Shadow Home Secretary Oliver Letwin said: This is a muddled and dangerous policy. Why, if he is effectively decriminalising cannabis, does he still want people to buy their cannabis from criminals?

And Tory MP Andrew Lansley said: There will be more opportunity for dealers interested in moving people from cannabis to harder drugs.

Home Office officials insisted Mr Blunkett was NOT going soft.

They said seven out of ten drugs convictions were for dope and that police should concentrate on hard Class A substances.

A new offence of peddling outside schools will be brought in. And the maximum sentence for dealing in cannabis will be increased from five years to 14.

A cop in drug-plagued Brixton said: We see a lot of kids smoking pot. Before, we could arrest them and get them to speak to a referral worker now we can’t.

Dope trade

in the open air

By SARA NATHAN

On the streets of Brixton

A TRIO of men sat huddled together in the pouring rain looking furtively about as they passed around a sodden joint.

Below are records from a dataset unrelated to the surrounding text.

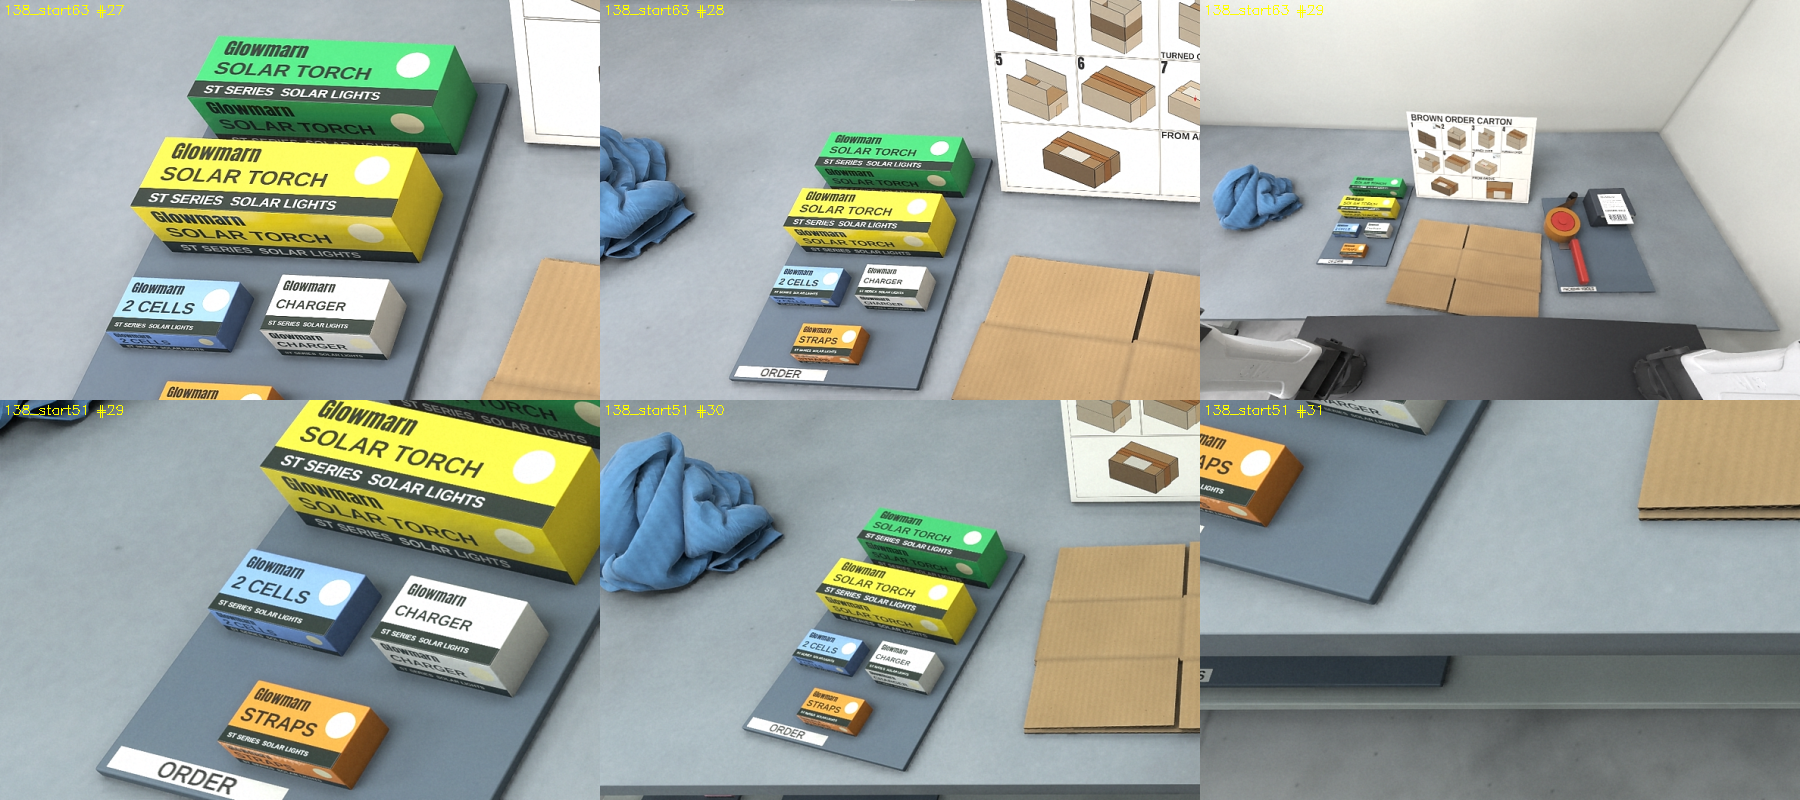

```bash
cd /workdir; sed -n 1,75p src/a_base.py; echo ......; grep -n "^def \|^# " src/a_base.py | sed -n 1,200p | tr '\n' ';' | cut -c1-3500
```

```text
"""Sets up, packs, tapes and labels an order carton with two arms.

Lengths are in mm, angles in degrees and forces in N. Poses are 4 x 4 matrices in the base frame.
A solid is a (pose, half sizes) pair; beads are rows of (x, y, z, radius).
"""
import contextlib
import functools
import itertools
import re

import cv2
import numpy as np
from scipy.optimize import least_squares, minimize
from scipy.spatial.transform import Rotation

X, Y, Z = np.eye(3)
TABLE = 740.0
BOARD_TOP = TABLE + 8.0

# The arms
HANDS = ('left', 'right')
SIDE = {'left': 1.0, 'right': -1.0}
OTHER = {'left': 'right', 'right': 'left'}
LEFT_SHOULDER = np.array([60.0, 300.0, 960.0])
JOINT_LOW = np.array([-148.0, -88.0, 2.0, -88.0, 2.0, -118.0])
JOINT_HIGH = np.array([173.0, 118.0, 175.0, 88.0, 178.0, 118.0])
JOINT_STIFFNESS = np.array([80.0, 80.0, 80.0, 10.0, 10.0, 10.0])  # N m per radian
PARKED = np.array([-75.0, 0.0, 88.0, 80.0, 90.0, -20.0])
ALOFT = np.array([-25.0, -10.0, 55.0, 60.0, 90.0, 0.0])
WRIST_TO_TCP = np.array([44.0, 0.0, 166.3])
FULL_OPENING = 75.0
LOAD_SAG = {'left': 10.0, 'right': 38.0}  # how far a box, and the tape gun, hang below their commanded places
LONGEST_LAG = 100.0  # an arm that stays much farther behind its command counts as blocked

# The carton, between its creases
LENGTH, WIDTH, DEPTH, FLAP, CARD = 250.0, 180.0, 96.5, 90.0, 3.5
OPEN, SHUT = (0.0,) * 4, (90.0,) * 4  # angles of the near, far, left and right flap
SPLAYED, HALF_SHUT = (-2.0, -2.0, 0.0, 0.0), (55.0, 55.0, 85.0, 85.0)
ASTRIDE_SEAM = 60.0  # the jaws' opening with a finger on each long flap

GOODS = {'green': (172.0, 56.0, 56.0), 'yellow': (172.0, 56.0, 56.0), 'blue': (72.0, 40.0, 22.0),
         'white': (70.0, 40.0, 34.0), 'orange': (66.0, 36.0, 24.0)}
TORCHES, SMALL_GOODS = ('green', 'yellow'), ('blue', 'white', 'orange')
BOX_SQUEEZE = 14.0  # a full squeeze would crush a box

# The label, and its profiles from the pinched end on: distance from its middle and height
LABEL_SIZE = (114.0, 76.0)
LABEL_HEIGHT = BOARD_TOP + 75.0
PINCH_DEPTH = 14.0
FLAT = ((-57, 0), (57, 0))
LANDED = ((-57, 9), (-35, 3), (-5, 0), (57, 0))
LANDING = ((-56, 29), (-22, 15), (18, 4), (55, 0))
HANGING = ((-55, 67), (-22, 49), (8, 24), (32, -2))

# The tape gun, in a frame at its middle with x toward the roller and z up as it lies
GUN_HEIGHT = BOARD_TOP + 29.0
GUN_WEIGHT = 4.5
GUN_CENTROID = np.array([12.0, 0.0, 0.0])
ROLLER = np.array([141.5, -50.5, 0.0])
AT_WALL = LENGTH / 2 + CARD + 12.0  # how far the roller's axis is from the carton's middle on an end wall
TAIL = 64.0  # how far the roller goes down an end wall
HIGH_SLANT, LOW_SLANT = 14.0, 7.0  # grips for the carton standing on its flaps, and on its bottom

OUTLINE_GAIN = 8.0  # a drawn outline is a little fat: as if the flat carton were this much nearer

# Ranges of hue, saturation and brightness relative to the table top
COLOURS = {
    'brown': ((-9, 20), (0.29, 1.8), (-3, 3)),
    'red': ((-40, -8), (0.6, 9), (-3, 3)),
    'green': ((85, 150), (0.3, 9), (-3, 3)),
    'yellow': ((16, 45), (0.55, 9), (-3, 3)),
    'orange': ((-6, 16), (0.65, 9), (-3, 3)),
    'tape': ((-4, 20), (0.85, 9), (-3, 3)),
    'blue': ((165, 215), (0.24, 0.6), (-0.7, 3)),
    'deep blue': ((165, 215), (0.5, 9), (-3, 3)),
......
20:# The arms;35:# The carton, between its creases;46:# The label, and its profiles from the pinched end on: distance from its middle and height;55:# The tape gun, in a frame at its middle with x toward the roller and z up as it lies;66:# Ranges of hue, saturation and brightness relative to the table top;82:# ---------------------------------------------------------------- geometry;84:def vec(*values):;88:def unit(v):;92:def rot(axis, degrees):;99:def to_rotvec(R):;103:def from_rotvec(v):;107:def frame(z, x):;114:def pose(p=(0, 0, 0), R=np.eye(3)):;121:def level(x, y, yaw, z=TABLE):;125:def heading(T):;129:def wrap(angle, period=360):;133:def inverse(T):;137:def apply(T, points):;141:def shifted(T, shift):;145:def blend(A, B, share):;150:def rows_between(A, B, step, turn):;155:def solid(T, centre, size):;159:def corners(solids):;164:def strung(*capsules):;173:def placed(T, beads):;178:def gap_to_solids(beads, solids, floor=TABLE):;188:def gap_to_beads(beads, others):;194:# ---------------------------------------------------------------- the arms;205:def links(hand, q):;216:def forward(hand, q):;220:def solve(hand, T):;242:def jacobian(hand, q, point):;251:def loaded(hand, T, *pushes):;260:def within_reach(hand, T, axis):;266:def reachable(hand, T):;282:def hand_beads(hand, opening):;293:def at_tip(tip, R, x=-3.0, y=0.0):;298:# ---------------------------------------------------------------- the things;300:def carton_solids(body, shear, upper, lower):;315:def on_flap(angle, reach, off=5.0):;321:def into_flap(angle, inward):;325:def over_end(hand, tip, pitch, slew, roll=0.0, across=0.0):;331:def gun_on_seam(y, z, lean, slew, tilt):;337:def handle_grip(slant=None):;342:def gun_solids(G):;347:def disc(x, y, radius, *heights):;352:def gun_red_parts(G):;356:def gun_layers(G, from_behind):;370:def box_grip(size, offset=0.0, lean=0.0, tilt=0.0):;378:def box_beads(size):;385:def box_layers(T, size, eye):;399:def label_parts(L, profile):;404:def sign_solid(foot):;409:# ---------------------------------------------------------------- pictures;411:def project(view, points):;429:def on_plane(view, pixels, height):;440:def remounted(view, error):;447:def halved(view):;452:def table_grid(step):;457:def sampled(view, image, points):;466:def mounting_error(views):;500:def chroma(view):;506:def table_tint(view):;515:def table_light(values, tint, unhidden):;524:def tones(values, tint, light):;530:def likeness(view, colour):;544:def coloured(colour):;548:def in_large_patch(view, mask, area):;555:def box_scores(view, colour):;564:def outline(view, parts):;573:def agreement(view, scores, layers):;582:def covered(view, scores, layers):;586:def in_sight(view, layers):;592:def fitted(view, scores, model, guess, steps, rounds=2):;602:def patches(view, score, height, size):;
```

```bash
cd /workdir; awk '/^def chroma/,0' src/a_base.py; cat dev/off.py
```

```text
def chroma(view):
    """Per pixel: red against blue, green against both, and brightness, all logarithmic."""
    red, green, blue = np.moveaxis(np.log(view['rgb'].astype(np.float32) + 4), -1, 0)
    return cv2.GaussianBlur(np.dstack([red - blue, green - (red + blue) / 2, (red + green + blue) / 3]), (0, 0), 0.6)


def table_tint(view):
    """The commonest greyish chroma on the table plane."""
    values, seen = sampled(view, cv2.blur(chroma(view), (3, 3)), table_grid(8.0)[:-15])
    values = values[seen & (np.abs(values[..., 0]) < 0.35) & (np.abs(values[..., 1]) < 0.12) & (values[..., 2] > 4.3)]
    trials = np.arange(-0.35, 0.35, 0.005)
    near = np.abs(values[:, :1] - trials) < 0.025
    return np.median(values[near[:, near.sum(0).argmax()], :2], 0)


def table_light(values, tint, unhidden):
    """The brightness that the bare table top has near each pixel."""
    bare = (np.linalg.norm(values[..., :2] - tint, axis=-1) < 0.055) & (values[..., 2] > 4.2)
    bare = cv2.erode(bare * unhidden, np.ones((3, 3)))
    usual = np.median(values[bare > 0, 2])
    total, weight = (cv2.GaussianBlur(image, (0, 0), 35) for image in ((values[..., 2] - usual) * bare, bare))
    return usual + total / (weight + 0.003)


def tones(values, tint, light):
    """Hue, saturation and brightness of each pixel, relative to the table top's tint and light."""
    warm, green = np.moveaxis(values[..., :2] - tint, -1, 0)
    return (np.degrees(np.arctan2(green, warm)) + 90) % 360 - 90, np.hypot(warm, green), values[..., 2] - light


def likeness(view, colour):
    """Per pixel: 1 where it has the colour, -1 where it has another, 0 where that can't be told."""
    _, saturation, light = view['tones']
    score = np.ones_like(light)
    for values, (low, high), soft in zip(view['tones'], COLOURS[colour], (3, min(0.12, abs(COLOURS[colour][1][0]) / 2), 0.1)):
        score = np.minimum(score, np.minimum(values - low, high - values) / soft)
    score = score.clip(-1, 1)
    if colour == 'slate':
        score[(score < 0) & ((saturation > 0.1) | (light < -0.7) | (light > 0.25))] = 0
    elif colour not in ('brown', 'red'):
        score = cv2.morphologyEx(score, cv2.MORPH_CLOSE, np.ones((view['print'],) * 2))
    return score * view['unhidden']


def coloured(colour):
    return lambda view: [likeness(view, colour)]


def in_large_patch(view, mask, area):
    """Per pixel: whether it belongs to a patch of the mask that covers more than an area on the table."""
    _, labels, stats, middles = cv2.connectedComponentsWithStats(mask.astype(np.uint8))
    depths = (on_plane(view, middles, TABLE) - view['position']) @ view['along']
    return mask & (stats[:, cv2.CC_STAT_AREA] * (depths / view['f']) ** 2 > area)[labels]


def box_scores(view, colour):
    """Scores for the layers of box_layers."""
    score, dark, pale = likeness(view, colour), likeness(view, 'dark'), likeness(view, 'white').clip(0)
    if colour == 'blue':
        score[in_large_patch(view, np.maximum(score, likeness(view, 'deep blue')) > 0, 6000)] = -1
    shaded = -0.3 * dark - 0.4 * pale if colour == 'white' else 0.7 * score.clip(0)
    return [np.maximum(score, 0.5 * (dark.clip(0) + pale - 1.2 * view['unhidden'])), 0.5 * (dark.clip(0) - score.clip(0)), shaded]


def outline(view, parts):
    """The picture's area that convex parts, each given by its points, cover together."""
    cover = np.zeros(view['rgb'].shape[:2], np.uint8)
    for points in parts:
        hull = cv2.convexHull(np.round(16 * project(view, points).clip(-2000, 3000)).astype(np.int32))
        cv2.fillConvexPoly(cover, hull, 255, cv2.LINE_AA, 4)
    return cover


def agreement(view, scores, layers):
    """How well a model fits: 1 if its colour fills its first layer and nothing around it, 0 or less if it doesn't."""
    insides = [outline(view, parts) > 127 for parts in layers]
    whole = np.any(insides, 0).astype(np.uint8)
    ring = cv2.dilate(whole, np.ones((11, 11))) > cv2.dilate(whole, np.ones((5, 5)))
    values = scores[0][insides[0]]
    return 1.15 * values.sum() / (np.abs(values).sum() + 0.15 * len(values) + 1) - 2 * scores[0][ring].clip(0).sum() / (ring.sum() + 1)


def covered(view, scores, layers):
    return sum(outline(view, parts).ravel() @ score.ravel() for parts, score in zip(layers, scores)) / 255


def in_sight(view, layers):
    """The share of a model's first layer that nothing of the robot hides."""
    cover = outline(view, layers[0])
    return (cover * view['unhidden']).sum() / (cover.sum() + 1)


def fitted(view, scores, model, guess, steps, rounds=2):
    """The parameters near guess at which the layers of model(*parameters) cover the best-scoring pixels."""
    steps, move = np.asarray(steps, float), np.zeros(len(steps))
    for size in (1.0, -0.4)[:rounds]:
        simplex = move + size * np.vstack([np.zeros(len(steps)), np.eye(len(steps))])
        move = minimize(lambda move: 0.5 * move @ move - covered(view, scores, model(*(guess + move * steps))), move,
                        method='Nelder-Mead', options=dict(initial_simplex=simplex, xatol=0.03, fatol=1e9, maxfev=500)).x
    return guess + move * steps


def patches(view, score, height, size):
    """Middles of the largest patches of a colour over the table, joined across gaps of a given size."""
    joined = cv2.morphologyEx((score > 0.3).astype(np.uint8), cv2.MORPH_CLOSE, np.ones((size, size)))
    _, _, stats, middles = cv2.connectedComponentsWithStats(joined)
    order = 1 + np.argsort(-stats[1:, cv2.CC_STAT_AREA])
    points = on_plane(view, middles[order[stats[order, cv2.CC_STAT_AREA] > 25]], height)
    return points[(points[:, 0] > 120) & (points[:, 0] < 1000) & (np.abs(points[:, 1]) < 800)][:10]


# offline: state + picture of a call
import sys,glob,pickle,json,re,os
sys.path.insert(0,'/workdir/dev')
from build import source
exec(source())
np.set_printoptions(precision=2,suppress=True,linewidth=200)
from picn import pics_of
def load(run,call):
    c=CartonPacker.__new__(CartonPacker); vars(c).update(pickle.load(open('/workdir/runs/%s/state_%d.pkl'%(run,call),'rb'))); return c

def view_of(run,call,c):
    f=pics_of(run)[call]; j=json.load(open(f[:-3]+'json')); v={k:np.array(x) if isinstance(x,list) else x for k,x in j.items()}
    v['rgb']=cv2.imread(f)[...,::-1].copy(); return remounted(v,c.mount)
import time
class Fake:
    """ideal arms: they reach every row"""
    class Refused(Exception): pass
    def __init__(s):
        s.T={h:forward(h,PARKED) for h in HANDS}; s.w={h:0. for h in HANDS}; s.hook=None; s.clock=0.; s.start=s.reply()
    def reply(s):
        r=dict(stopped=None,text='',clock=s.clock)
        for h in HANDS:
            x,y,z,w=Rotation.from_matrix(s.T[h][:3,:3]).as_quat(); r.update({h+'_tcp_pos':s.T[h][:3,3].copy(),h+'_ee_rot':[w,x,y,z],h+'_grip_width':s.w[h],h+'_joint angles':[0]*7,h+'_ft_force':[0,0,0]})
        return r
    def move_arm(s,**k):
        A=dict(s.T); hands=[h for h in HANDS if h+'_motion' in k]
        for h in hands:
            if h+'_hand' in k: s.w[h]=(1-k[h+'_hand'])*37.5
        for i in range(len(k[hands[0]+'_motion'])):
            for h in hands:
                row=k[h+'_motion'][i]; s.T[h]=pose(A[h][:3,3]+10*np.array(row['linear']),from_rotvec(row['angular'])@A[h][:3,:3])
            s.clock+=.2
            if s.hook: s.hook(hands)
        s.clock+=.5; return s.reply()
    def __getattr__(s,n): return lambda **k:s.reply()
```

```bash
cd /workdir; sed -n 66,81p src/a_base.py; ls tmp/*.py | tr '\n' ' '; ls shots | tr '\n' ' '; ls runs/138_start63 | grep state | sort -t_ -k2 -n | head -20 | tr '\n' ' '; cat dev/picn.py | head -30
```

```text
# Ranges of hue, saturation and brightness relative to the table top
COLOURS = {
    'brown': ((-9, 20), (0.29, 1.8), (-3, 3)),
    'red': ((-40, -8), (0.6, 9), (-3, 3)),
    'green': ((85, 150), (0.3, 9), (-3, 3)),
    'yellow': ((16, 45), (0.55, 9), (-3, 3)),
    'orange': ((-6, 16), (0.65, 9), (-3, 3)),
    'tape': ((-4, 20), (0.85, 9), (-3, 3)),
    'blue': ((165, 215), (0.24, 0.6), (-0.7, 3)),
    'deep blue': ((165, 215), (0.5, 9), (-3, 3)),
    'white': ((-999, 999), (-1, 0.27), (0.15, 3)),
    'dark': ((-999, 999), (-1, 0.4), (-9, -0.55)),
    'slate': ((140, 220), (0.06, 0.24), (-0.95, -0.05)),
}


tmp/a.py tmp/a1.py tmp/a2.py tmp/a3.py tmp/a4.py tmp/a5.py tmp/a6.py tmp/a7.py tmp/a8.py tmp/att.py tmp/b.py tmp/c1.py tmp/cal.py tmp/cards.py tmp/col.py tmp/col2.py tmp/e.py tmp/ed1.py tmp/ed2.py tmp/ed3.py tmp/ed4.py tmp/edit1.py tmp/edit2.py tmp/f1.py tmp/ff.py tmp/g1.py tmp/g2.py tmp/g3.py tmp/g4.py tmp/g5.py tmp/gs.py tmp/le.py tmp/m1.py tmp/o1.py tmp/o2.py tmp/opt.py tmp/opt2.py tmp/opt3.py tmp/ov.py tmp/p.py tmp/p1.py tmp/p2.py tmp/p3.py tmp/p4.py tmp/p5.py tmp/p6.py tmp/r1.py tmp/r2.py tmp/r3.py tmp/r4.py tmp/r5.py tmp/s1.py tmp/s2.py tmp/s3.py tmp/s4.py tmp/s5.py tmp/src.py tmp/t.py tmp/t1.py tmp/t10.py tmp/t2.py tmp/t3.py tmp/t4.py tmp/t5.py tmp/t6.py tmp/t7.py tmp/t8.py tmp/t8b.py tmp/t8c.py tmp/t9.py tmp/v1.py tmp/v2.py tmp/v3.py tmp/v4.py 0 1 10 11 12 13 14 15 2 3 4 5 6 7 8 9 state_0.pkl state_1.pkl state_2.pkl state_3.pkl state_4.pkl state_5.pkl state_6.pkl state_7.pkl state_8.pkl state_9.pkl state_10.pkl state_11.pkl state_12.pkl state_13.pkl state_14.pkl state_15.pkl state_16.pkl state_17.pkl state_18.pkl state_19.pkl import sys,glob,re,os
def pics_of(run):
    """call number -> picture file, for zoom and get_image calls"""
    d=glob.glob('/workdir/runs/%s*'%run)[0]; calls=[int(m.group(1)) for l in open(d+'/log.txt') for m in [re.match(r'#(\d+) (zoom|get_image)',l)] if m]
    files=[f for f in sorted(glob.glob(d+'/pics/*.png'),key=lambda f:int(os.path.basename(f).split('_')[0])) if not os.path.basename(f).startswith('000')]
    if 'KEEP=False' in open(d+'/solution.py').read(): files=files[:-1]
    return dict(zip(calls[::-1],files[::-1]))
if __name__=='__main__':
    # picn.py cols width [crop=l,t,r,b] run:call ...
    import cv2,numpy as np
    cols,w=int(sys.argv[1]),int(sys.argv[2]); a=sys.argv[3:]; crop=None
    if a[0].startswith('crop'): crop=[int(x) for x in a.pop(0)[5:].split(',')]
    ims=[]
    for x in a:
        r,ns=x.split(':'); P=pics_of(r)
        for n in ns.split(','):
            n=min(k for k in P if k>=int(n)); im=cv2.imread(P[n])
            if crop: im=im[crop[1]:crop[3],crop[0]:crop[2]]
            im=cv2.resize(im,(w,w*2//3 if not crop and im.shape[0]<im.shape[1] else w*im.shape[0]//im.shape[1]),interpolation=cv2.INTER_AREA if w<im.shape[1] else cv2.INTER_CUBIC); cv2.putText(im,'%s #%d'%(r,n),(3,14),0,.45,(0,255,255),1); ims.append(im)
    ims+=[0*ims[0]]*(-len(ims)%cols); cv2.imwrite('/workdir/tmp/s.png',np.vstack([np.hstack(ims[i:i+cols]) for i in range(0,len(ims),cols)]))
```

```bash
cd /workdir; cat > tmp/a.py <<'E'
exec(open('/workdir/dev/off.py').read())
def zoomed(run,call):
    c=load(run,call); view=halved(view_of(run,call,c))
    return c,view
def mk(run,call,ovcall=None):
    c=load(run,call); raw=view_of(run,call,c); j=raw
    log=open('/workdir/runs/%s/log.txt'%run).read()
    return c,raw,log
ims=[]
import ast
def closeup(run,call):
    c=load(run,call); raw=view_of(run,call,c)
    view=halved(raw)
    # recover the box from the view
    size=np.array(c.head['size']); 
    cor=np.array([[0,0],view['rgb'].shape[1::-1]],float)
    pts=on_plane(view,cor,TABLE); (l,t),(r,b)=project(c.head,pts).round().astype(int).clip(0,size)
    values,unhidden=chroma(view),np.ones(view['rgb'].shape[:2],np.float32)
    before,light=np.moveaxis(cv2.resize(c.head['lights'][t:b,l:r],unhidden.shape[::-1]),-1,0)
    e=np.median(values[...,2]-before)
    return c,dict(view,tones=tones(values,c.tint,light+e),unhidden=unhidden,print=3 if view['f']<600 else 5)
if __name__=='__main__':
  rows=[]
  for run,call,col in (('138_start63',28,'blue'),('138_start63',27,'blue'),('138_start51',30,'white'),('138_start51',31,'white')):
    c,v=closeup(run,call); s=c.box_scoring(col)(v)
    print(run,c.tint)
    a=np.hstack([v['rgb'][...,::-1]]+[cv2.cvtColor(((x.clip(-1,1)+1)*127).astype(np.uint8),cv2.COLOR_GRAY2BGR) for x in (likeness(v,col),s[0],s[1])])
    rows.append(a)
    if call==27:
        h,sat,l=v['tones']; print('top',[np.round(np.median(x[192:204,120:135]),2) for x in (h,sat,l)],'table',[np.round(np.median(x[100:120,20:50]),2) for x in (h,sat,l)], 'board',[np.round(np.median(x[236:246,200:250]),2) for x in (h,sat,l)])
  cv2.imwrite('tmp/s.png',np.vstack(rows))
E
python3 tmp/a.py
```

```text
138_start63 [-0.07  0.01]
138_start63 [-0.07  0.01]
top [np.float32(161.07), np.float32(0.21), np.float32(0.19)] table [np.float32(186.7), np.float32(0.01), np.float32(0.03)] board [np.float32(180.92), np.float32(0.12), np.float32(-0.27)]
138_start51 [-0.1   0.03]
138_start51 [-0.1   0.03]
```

It was only ten in the morning and the air was ripe with the smell of cannabis.

Nervous mums hurriedly walked past the small leafy square with their tots in pushchairs.

This was the scene in Brixton, South London, yesterday a few hours before David Blunkett announced the downgrading of cannabis.

I walked down bustling Brixton High Street to the cries of skunk and dope as traders peddled their wares.

Outside KFC where the toilets are locked to stop people injecting drugs a youth of 18 strolled up.

Dressed in a yellow string vest and black baggy trousers, he grinned broadly and said loudly: Skunk man, the finest.

Just yards away police officers, clad in black bullet proof vests, were patrolling.

Opposite Lambeth Town Hall, deadbeats sipped cans of lager and beer.

Tim Summers, 54, lit up a joint as I stood by. He is secretary of Cannabis Action London and smokes up to 40 joints a week.

He said: There’s so much weed around here that they’d have to get a special cannabis squad to stop it being sold.

Mum Nic Elborn, 32, walked past with her three-year-old-daughter Holly.

Nic, of neighbouring Herne Hill, said: I don’t want my little girl anywhere near drugs.

It’s a big problem and I don’t see how downgrading cannabis will solve it.

Back on the green, police were questioning a suspect. As I watched, a man sidled up and tried to sell drugs to me.

Drug users, dealers, cops and deadbeats … just a typical day in Brixton.